What is involved during the anal fissure operation and the recovery after surgery?

By | July 1, 2017

Different types of surgery may be done to treat anal fissures, such as lateral internal sphincterotomy, fissurectomy, and advancement flaps.  The procedure may be repeated similarly or differently depending on the advice of the surgeon once the condition does persist.  Skin around the anal fissure and internal anal sphincter muscles are involved in these kinds of surgeries; hence, pain around the anus, especially when going to the toilet, is normal a few days after any of the surgery.

To relax the internal anal sphincter, a small cut usually on the left or right side of the anus—from the distal most end of the anal verge which extends into the anal canal—is made by the surgeon in lateral internal sphincterotomy.  There are doctors who prefer to cut the fissure during this procedure for lesser scarring and a decreased chance of stenosis when the wound heals.  This procedure, although not always recommended for childbearing women and people with chronic diarrhea, is the common procedure used by the surgeons which heal anal fissures most of the time.

On the other hand, lateral internal sphincterotomy has 93% to 97% of fissures heal, with low recurrence of the anal fissure from 0% to 3%.

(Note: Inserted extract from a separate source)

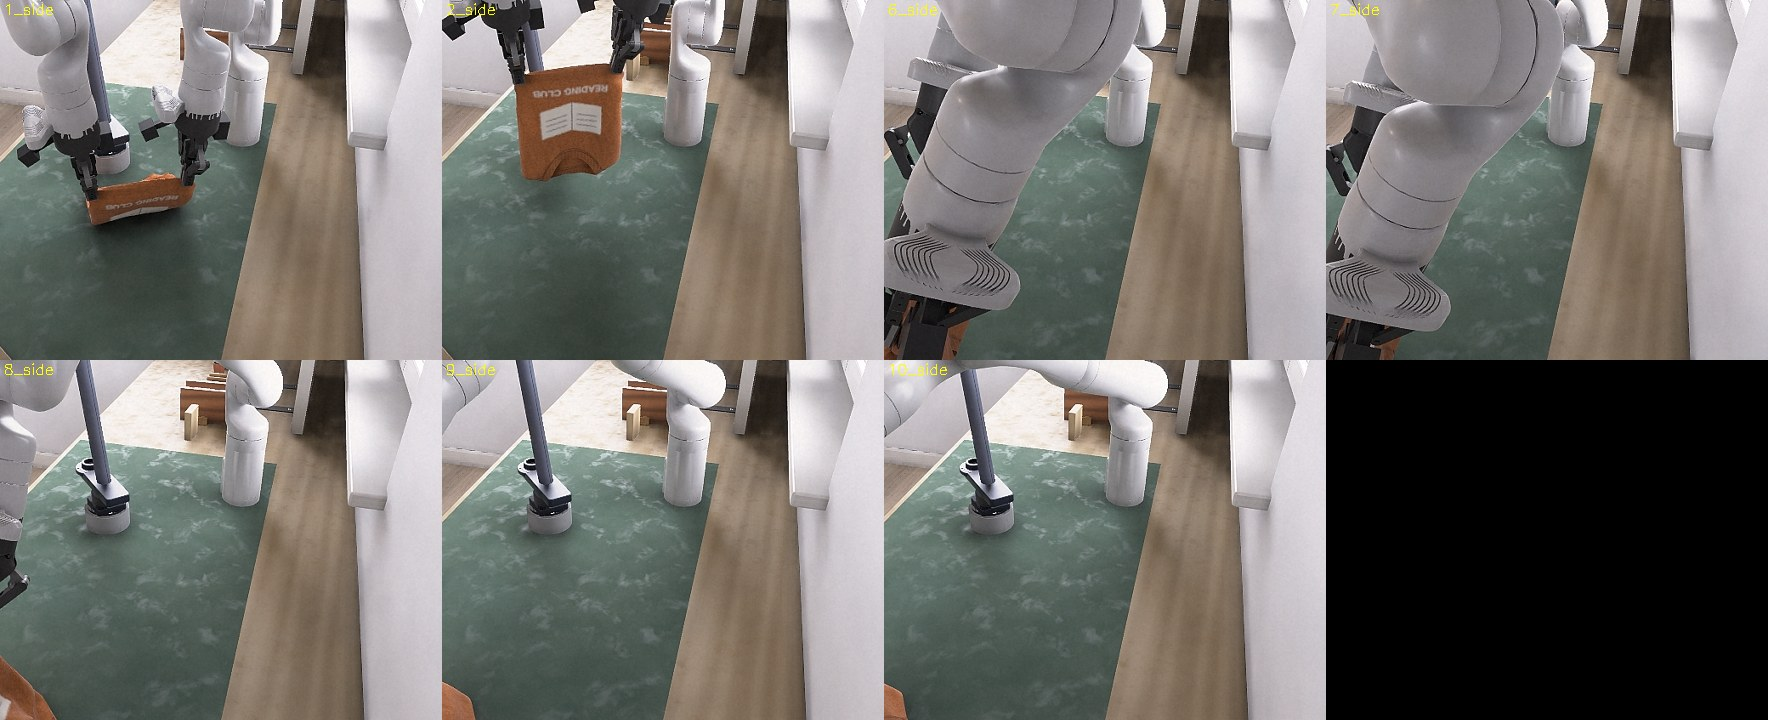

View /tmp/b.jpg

Another procedure called anal surgical stretch may also help alleviate pain and heal fissure; however, it is traumatic and only 72% of the fissures heal and 20% resulting to incontinence.  This procedure is now less practiced by surgeons to treat anal fissures.  After surgery, when the body still has difficulty in controlling evacuative functions which result to leakage of stool, fissurectomy may be advised by the surgeon, wherein the fissure will allow to heal on its own by removing all the damaged skin around it.

When the fissure does not heal, a section of a healthy skin from anal lining may replace the broken skin in the fissure.  This latter procedure is known as advancement flaps or dermal flap coverage which reduce complication after surgery.

It is normal to develop anal incontinence and postsurgical pain after lateral internal sphincterotomy.  Sometimes, there is even difficulty in controlling gas.  Fecal soiling (when the stool stains the underwear) and fecal loss (which will require immediate changing of the underwear) may also result after the surgery, but the chances are low, with only 8% and 1% respectively of large series of patients followed for a mean of five years.

An anaesthetic is used during the surgery which will affect the person; therefore, rest is required and the patient is prohibited to drive, drink alcohol, or even sign anything, for coordination and awareness may be detrimentally affected by the anaesthesia.  Painkillers may be given to the patient, but as all medicines to be taken, it will be necessary to consult first the doctor or the pharmacist.

Drinking lots of water, taking fiber supplements, or eating high-fiber foods, such as fruits, vegetables, and cereals, may be advised by doctors for easier bowel movement.  Laxatives may also be given to avoid constipation. Washing gently after the defecation with soap and water should help. Use wet wipes for proper cleansing if there are no soap and water.